Thursday’s clashes followed a peaceful rally which shut down Oakland’s port, the fifth busiest cargo facility in the country.
Protesters called for a general strike to protest economic conditions and police brutality.
An estimated 5,000 people gathered for the demonstration against what they call corporate greed.
The port, which handles about $39bn a year in imports and exports, stopped operations after being swarmed by thousands of the marchers.
While the city was not shut down by the protest, as had been the aim of the demonstrators, many businesses chose to remain closed on Wednesday.
“At this time, maritime operations are effectively shut down at the Port of Oakland. Maritime area operations will
resume when it is safe and secure to do so,” a spokesman for the port said in a statement.
Al Jazeera’s Rob Reynolds, reporting from Oakland, said the mostly peaceful events had been marred by sporadic “scuffles and fistfights” between protesters.
Reynolds said some young, black-clad protesters had tried to break windows and spray graffiti on banks and markets, while other groups tried to prevent them from doing so.

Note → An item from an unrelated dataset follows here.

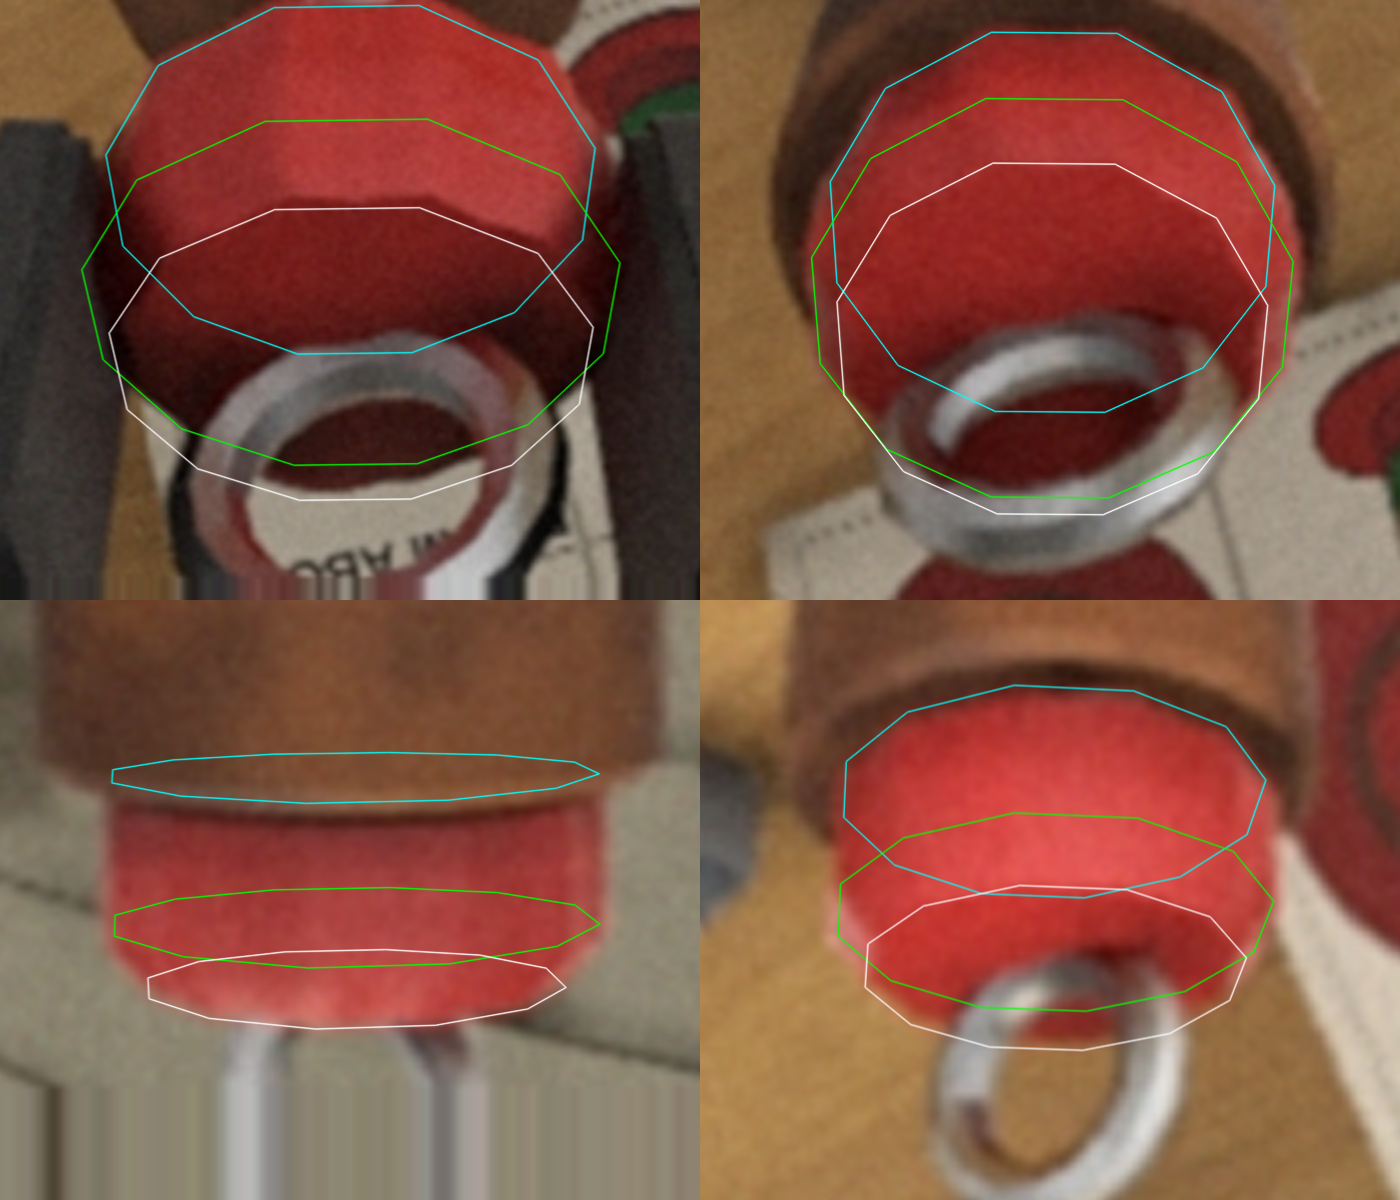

“What been really striking is the almost complete absence of police presence. We have seen very, very few policemen and there were no policemen there when demonstrators were throwing rocks and breaking windows,” Reynolds said.
“It’s almost like the police have withdrawn from the streets.”
Local labour leaders, while generally sympathetic to the protesters, said their contracts prohibited them from proclaiming an official strike.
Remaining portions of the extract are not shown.